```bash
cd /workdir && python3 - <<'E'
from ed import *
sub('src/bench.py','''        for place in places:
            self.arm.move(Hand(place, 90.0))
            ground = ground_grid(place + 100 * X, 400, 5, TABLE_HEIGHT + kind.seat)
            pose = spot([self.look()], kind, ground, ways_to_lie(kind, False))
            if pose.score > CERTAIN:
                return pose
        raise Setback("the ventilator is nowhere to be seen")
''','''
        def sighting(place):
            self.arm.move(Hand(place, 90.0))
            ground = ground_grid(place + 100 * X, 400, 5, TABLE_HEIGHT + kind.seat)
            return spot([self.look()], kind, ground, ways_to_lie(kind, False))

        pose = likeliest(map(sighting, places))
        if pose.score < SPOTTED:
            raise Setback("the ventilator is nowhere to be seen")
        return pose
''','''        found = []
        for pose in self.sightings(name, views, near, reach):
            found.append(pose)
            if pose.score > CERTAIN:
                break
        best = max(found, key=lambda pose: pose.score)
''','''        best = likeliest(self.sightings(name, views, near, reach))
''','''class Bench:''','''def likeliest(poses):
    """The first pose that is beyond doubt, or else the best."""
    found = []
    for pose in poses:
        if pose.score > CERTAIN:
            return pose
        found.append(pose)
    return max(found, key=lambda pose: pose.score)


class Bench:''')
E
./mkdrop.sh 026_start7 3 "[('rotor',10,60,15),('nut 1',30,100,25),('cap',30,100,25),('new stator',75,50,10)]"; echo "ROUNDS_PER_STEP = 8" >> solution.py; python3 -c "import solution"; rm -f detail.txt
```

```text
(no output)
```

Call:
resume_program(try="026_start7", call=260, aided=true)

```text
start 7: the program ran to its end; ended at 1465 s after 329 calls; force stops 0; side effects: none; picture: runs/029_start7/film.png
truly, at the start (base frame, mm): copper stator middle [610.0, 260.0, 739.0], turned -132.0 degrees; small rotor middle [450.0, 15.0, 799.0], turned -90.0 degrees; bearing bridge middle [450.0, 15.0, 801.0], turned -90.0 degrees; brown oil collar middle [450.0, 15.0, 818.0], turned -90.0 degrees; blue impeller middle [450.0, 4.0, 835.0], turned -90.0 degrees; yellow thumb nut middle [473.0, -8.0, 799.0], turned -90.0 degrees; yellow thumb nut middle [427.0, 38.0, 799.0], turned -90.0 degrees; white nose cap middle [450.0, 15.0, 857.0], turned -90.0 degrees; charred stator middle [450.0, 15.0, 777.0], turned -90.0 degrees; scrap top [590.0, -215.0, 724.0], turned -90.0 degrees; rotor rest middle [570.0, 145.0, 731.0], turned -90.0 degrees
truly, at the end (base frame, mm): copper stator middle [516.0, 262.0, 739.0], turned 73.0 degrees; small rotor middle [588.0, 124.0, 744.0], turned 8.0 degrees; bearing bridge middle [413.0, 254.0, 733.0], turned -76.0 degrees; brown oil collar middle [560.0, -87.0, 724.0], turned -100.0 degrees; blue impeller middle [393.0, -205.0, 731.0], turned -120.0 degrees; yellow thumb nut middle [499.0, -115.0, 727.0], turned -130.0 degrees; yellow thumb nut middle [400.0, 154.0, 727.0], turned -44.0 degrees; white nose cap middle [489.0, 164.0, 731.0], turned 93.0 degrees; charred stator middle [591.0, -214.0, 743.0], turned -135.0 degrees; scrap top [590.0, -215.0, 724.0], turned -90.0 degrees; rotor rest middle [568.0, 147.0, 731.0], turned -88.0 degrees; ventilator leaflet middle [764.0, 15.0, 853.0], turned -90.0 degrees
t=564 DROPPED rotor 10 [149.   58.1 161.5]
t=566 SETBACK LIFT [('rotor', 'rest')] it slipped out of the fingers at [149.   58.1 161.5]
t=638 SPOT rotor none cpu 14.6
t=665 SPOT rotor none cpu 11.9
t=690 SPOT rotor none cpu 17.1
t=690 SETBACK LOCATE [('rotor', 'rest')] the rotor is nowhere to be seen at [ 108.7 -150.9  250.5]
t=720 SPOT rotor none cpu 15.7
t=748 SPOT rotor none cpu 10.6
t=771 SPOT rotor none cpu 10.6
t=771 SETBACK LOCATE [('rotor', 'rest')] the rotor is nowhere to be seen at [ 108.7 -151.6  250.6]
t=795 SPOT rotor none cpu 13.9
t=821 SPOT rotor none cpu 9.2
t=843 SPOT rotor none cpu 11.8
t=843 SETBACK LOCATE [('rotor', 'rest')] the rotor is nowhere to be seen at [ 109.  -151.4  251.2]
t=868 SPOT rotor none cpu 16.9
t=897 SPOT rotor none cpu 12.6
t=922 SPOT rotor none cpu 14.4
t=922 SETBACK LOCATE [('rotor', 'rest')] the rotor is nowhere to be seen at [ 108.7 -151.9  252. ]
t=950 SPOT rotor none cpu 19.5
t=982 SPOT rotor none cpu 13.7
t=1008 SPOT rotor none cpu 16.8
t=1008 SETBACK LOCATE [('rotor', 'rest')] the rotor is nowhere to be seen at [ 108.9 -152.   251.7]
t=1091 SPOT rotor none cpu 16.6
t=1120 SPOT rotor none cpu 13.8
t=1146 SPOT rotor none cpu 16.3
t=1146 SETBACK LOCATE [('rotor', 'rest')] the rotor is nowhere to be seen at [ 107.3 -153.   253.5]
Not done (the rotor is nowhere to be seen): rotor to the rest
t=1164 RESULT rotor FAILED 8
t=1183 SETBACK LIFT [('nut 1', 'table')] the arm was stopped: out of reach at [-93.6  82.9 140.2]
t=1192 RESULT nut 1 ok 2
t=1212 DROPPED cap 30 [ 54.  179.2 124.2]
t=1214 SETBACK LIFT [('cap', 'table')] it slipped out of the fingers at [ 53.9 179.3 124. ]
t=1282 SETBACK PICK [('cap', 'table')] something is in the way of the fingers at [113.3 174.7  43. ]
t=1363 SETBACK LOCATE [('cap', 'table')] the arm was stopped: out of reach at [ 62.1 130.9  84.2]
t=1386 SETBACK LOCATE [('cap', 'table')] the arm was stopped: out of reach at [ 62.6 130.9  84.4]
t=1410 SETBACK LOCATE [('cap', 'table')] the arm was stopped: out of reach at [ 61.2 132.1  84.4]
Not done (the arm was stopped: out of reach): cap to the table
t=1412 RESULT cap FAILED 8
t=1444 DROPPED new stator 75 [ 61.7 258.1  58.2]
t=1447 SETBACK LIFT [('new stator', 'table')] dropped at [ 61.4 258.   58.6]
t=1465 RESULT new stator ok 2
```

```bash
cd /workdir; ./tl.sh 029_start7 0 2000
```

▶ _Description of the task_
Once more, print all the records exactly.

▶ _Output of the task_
```bash
cd /workdir && python3 - <<'E'
from ed import *
sub('src/bench.py','''        for place in places:
            self.arm.move(Hand(place, 90.0))
            ground = ground_grid(place + 100 * X, 400, 5, TABLE_HEIGHT + kind.seat)
            pose = spot([self.look()], kind, ground, ways_to_lie(kind, False))
            if pose.score > CERTAIN:
                return pose
        raise Setback("the ventilator is nowhere to be seen")
''','''
        def sighting(place):
            self.arm.move(Hand(place, 90.0))
            ground = ground_grid(place + 100 * X, 400, 5, TABLE_HEIGHT + kind.seat)
            return spot([self.look()], kind, ground, ways_to_lie(kind, False))

        pose = likeliest(map(sighting, places))
        if pose.score < SPOTTED:
            raise Setback("the ventilator is nowhere to be seen")
        return pose
''','''        found = []
        for pose in self.sightings(name, views, near, reach):
            found.append(pose)
            if pose.score > CERTAIN:
                break
        best = max(found, key=lambda pose: pose.score)
''','''        best = likeliest(self.sightings(name, views, near, reach))
''','''class Bench:''','''def likeliest(poses):
    """The first pose that is beyond doubt, or else the best."""
    found = []
    for pose in poses:
        if pose.score > CERTAIN:
            return pose
        found.append(pose)
    return max(found, key=lambda pose: pose.score)


class Bench:''')
E
./mkdrop.sh 026_start7 3 "[('rotor',10,60,15),('nut 1',30,100,25),('cap',30,100,25),('new stator',75,50,10)]"; echo "ROUNDS_PER_STEP = 8" >> solution.py; python3 -c "import solution"; rm -f detail.txt
```

```text
(no output)
```

Call:
resume_program(try="026_start7", call=260, aided=true)

```text
start 7: the program ran to its end; ended at 1465 s after 329 calls; force stops 0; side effects: none; picture: runs/029_start7/film.png
truly, at the start (base frame, mm): copper stator middle [610.0, 260.0, 739.0], turned -132.0 degrees; small rotor middle [450.0, 15.0, 799.0], turned -90.0 degrees; bearing bridge middle [450.0, 15.0, 801.0], turned -90.0 degrees; brown oil collar middle [450.0, 15.0, 818.0], turned -90.0 degrees; blue impeller middle [450.0, 4.0, 835.0], turned -90.0 degrees; yellow thumb nut middle [473.0, -8.0, 799.0], turned -90.0 degrees; yellow thumb nut middle [427.0, 38.0, 799.0], turned -90.0 degrees; white nose cap middle [450.0, 15.0, 857.0], turned -90.0 degrees; charred stator middle [450.0, 15.0, 777.0], turned -90.0 degrees; scrap top [590.0, -215.0, 724.0], turned -90.0 degrees; rotor rest middle [570.0, 145.0, 731.0], turned -90.0 degrees
truly, at the end (base frame, mm): copper stator middle [516.0, 262.0, 739.0], turned 73.0 degrees; small rotor middle [588.0, 124.0, 744.0], turned 8.0 degrees; bearing bridge middle [413.0, 254.0, 733.0], turned -76.0 degrees; brown oil collar middle [560.0, -87.0, 724.0], turned -100.0 degrees; blue impeller middle [393.0, -205.0, 731.0], turned -120.0 degrees; yellow thumb nut middle [499.0, -115.0, 727.0], turned -130.0 degrees; yellow thumb nut middle [400.0, 154.0, 727.0], turned -44.0 degrees; white nose cap middle [489.0, 164.0, 731.0], turned 93.0 degrees; charred stator middle [591.0, -214.0, 743.0], turned -135.0 degrees; scrap top [590.0, -215.0, 724.0], turned -90.0 degrees; rotor rest middle [568.0, 147.0, 731.0], turned -88.0 degrees; ventilator leaflet middle [764.0, 15.0, 853.0], turned -90.0 degrees
t=564 DROPPED rotor 10 [149.   58.1 161.5]
t=566 SETBACK LIFT [('rotor', 'rest')] it slipped out of the fingers at [149.   58.1 161.5]
t=638 SPOT rotor none cpu 14.6
t=665 SPOT rotor none cpu 11.9
t=690 SPOT rotor none cpu 17.1
t=690 SETBACK LOCATE [('rotor', 'rest')] the rotor is nowhere to be seen at [ 108.7 -150.9  250.5]
t=720 SPOT rotor none cpu 15.7
t=748 SPOT rotor none cpu 10.6
t=771 SPOT rotor none cpu 10.6
t=771 SETBACK LOCATE [('rotor', 'rest')] the rotor is nowhere to be seen at [ 108.7 -151.6  250.6]
t=795 SPOT rotor none cpu 13.9
t=821 SPOT rotor none cpu 9.2
t=843 SPOT rotor none cpu 11.8
t=843 SETBACK LOCATE [('rotor', 'rest')] the rotor is nowhere to be seen at [ 109.  -151.4  251.2]
t=868 SPOT rotor none cpu 16.9
t=897 SPOT rotor none cpu 12.6
t=922 SPOT rotor none cpu 14.4
t=922 SETBACK LOCATE [('rotor', 'rest')] the rotor is nowhere to be seen at [ 108.7 -151.9  252. ]
t=950 SPOT rotor none cpu 19.5
t=982 SPOT rotor none cpu 13.7
t=1008 SPOT rotor none cpu 16.8
t=1008 SETBACK LOCATE [('rotor', 'rest')] the rotor is nowhere to be seen at [ 108.9 -152.   251.7]
t=1091 SPOT rotor none cpu 16.6
t=1120 SPOT rotor none cpu 13.8
t=1146 SPOT rotor none cpu 16.3
t=1146 SETBACK LOCATE [('rotor', 'rest')] the rotor is nowhere to be seen at [ 107.3 -153.   253.5]
Not done (the rotor is nowhere to be seen): rotor to the rest
t=1164 RESULT rotor FAILED 8
t=1183 SETBACK LIFT [('nut 1', 'table')] the arm was stopped: out of reach at [-93.6  82.9 140.2]
t=1192 RESULT nut 1 ok 2
t=1212 DROPPED cap 30 [ 54.  179.2 124.2]
t=1214 SETBACK LIFT [('cap', 'table')] it slipped out of the fingers at [ 53.9 179.3 124. ]
t=1282 SETBACK PICK [('cap', 'table')] something is in the way of the fingers at [113.3 174.7  43. ]
t=1363 SETBACK LOCATE [('cap', 'table')] the arm was stopped: out of reach at [ 62.1 130.9  84.2]
t=1386 SETBACK LOCATE [('cap', 'table')] the arm was stopped: out of reach at [ 62.6 130.9  84.4]
t=1410 SETBACK LOCATE [('cap', 'table')] the arm was stopped: out of reach at [ 61.2 132.1  84.4]
Not done (the arm was stopped: out of reach): cap to the table
t=1412 RESULT cap FAILED 8
t=1444 DROPPED new stator 75 [ 61.7 258.1  58.2]
t=1447 SETBACK LIFT [('new stator', 'table')] dropped at [ 61.4 258.   58.6]
t=1465 RESULT new stator ok 2
```

```bash
cd /workdir; ./tl.sh 029_start7 0 2000
```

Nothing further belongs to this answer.